In parallel with the above, a pragmatic approach to a number of specific cooperation issues can also help strengthen relations and political dialogue between the E.U. and the GCC. Following the failure of the 2008 free trade agreement, and the opening of a decade that has seen Gulf countries become strategic investors, particularly in Great Britain and France, thanks to sovereign wealth funds like Qatar’s or Abu Dhabi’s Investment Authority in Europe, the E.U. is rediscovering a political dialogue with the Gulf that is increasingly crucial for protecting its interests.

Firstly, Brexit could drive European Union and Gulf countries to further strengthen their cooperation.

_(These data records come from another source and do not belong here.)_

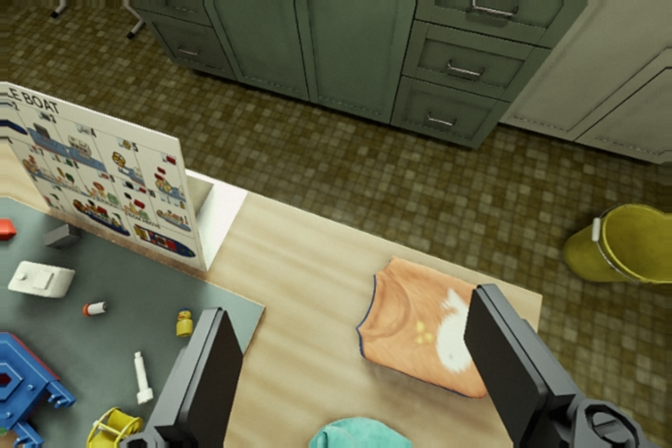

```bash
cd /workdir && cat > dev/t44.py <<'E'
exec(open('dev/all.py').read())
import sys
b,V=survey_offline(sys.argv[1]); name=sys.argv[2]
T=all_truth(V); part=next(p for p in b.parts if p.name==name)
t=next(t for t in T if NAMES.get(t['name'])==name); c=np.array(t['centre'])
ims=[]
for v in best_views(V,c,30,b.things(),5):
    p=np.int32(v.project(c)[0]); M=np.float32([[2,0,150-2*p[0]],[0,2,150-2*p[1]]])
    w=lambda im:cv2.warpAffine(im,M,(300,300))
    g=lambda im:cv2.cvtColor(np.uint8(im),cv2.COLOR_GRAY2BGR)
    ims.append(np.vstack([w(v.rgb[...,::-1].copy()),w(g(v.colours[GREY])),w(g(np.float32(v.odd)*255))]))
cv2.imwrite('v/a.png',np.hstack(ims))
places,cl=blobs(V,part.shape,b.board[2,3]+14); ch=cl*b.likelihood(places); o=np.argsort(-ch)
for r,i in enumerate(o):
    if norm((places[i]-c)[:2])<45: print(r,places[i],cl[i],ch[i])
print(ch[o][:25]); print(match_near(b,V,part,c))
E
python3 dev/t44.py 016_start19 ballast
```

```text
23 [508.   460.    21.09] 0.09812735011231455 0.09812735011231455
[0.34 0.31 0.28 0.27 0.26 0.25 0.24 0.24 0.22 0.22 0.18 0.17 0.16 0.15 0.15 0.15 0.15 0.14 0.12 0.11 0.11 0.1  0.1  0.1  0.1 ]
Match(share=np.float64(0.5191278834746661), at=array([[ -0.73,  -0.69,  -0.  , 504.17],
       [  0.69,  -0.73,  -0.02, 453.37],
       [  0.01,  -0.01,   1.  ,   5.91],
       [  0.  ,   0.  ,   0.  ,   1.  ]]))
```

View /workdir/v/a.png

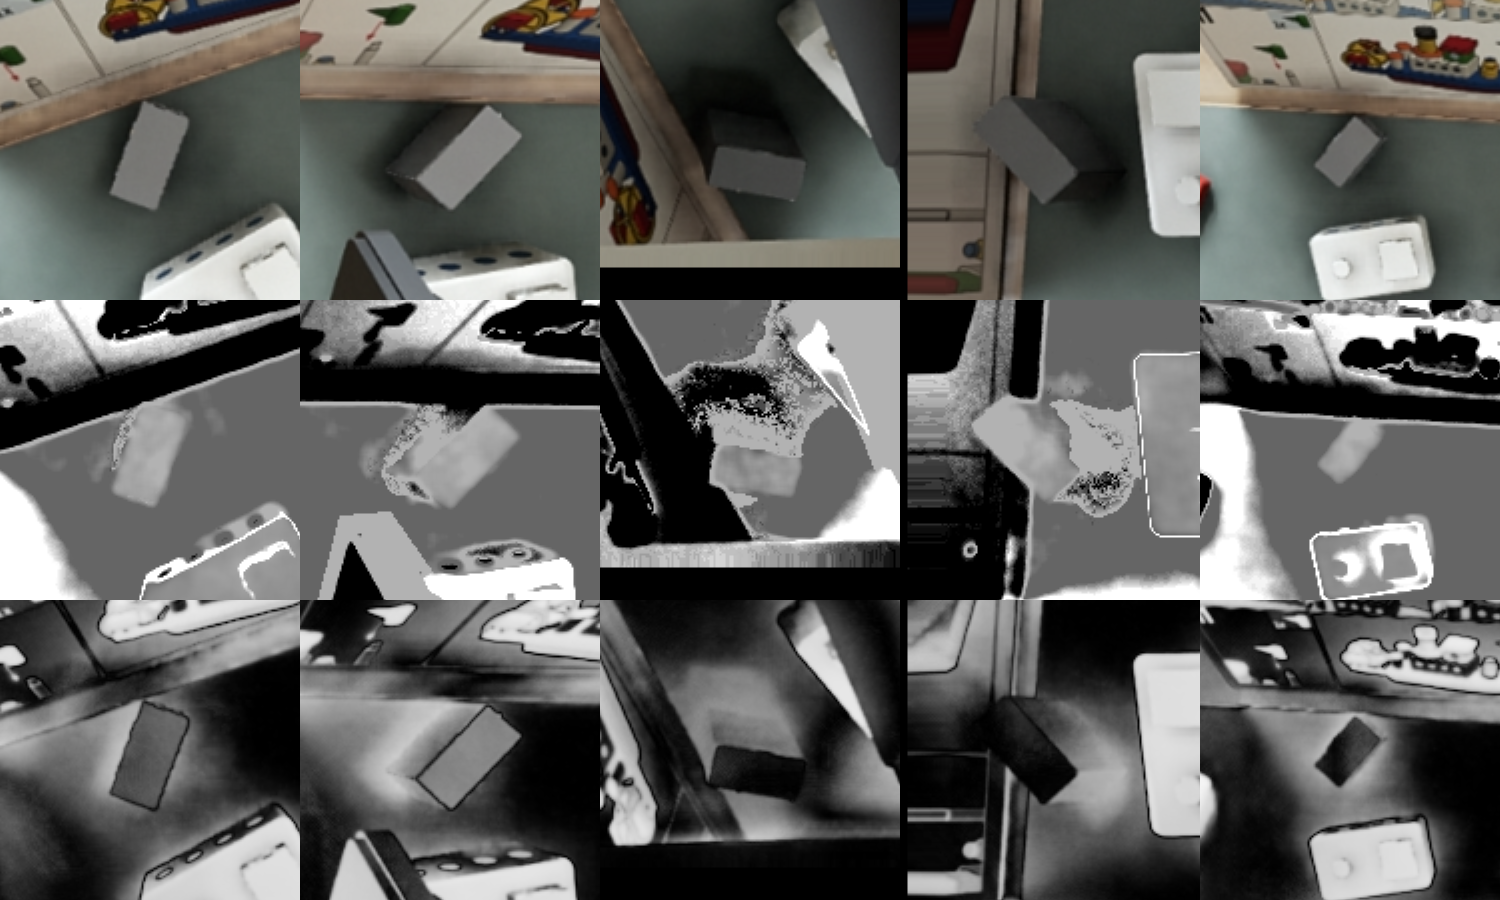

While the GCC states have traditionally secured access to Europe’s markets by concentrating their investment flows on London, the separation between the two shores of the English Channel could push the Arab states to further diversify their investments into continental Europe, even more so in the case of a No-Deal Brexit scenario.

Furthermore, in view of the economic ties between the Gulf countries and the European Union, and the major trade flows between them, it will be crucial to assess the potential impact of Europe’s new strategy to use the euro as their trading currency, especially in the energy sector. The euro is the second most widely used currency in terms of its share of international transactions, and Europe’s new strategy aims to dislodge the U.S. dollar as the currency for energy related payments between the E.U. and third countries. Europe’s global credibility and greater closeness to the Gulf will depend on the degree of success achieved by this strategy.

The author: Duccio Maria Tenti

He is expert on energy policy and on the European Union, he studied at the London School of Economics. He worked with Eni between 2018 and 2019.